Kleene Algebra of Partial Predicates

Abstract

We show that the set of all partial predicates over a set D together with the disjunction, conjunction, and negation operations, defined in accordance with the truth tables of S.C. Kleene’s strong logic of indeterminacy [17], forms a Kleene algebra. A Kleene algebra is a De Morgan algebra [3] (also called quasi-Boolean algebra) which satisfies the condition x ∧¬:x ⩽ y ∨¬ :y (sometimes called the normality axiom).
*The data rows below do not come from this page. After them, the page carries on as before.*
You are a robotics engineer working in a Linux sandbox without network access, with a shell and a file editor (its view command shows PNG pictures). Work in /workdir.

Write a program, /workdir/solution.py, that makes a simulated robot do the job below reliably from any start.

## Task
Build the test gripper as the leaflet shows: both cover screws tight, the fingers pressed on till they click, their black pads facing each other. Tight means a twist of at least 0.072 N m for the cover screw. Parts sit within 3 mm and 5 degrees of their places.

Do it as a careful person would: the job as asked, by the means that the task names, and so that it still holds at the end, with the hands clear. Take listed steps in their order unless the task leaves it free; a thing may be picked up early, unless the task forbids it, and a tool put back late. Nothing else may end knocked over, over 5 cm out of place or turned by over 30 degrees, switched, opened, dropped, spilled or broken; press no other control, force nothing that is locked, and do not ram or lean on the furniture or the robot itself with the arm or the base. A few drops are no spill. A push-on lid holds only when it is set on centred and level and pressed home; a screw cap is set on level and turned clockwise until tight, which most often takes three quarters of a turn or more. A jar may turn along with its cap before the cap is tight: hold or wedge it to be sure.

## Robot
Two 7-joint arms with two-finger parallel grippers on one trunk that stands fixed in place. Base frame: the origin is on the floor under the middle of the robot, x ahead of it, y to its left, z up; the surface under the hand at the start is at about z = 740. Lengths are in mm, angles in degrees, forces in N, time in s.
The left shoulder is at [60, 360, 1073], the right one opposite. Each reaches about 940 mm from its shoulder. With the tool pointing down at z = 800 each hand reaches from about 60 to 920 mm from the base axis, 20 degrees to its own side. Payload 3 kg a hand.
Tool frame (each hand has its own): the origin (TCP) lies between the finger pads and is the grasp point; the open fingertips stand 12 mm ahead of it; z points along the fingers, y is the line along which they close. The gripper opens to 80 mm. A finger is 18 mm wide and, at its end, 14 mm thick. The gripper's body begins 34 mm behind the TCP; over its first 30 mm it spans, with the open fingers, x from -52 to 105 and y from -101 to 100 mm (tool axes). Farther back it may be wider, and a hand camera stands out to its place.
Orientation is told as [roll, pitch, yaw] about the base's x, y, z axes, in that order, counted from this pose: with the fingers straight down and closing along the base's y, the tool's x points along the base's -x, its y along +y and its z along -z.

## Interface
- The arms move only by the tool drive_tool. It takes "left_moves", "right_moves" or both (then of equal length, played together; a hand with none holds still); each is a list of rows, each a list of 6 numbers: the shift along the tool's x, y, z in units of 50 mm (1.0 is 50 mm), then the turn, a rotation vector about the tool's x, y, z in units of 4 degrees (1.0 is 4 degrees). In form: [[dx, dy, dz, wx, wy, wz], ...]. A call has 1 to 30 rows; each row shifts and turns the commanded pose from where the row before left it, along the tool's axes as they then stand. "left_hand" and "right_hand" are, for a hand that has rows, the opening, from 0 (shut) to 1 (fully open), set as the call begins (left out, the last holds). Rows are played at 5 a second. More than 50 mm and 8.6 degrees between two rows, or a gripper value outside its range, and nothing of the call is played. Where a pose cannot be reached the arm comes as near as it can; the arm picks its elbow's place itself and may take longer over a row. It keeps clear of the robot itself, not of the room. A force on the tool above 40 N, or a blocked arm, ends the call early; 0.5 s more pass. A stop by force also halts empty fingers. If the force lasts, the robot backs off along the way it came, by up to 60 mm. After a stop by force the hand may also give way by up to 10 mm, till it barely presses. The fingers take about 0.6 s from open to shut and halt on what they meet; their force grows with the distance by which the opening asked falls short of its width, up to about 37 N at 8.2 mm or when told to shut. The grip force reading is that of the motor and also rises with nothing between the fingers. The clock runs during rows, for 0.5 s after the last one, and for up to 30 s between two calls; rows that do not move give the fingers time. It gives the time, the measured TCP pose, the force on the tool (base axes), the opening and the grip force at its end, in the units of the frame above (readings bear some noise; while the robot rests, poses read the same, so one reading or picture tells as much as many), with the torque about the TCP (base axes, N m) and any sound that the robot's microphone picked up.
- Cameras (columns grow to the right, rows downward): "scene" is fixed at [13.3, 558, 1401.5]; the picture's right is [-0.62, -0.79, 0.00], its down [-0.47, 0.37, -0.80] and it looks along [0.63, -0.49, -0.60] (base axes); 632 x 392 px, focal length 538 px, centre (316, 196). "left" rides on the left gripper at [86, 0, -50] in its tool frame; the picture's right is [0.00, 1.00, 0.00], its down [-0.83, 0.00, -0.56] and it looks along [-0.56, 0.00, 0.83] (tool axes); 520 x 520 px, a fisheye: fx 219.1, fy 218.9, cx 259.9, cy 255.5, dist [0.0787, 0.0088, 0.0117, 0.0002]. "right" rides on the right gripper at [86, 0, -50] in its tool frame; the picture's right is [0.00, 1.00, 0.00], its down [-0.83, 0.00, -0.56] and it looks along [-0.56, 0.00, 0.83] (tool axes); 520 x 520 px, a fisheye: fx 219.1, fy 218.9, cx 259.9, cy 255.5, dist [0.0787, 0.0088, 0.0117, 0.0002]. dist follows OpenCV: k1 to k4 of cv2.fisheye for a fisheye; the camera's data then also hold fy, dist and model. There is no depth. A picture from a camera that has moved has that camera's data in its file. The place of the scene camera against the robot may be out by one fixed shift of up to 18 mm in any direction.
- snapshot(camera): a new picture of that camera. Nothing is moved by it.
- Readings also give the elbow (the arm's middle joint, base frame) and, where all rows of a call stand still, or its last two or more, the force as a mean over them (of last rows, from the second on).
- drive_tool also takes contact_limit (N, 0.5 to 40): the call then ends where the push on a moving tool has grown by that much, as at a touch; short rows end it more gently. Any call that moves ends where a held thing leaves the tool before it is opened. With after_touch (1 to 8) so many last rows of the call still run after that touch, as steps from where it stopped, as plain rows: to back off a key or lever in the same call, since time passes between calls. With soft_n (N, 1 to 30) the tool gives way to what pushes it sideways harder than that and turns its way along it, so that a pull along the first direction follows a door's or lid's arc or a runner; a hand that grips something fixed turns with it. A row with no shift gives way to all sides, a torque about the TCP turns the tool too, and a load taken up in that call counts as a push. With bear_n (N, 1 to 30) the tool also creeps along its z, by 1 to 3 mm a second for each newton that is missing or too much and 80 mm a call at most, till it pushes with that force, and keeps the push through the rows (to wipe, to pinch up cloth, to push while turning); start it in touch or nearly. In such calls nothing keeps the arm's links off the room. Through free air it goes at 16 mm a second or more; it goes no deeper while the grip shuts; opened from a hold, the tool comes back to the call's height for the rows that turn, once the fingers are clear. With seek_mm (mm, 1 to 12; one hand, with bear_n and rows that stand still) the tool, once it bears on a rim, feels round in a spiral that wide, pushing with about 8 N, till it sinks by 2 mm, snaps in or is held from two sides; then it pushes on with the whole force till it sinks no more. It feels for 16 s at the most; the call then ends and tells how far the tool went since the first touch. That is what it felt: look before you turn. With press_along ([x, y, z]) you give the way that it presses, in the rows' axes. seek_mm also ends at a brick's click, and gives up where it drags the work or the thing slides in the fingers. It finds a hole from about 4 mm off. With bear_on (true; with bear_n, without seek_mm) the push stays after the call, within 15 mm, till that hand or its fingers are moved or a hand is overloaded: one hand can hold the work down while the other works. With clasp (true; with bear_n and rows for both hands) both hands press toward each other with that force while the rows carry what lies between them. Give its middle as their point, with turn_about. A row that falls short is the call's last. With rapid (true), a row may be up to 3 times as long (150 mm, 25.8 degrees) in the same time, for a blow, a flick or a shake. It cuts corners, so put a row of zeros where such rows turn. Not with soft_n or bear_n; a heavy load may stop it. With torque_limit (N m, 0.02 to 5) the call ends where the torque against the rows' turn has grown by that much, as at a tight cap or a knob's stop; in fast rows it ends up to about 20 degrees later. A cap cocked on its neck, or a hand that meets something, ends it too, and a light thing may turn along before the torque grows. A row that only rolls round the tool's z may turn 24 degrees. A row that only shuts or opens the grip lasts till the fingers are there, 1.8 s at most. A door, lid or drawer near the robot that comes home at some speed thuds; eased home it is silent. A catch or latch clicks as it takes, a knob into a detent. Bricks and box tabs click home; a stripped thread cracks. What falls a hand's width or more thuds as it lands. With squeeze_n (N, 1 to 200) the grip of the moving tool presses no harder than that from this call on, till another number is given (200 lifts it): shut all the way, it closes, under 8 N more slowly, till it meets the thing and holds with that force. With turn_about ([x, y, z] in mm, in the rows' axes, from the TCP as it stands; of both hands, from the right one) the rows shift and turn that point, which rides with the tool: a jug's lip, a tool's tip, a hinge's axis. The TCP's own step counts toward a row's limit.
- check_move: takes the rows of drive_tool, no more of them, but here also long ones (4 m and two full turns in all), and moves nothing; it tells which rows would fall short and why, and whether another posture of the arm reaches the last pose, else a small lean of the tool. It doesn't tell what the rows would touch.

We use the formalization of De Morgan algebras from [8]. The term “Kleene algebra” was introduced by A. Monteiro and D. Brignole in [3]. A similar notion of a “normal i-lattice” had been previously studied by J.A. Kalman [16]. More details about the origin of this notion and its relation to other notions can be found in [24, 4, 1, 2]. It should be noted that there is a different widely known class of algebras, also called Kleene algebras [22, 6], which generalize the algebra of regular expressions, however, the term “Kleene algebra” used in this paper does not refer to them. Algebras of partial predicates naturally arise in computability theory in the study on partial recursive predicates. They were studied in connection with non-classical logics [17, 5, 18, 32, 29, 30]. A partial predicate also corresponds to the notion of a partial set [26] on a given domain, which represents a (partial) property which for any given element of this domain may hold, not hold, or neither hold nor not hold. The field of all partial sets on a given domain is an algebra with generalized operations of union, intersection, complement, and three constants (0, 1, n which is the fixed point of complement) which can be generalized to an equational class of algebras called DMF-algebras (De Morgan algebras with a single fixed point of involution) [25]. In [27] partial sets and DMF-algebras were considered as a basis for unification of set-theoretic and linguistic approaches to probability. Partial predicates over classes of mathematical models of data were used for formalizing semantics of computer programs in the composition-nominative approach to program formalization [31, 28, 33, 15], for formalizing extensions of the Floyd-Hoare logic [7, 9] which allow reasoning about properties of programs in the case of partial pre- and postconditions [23, 20, 19, 21], for formalizing dynamical models with partial behaviors in the context of the mathematical systems theory [11, 13, 14, 12, 10].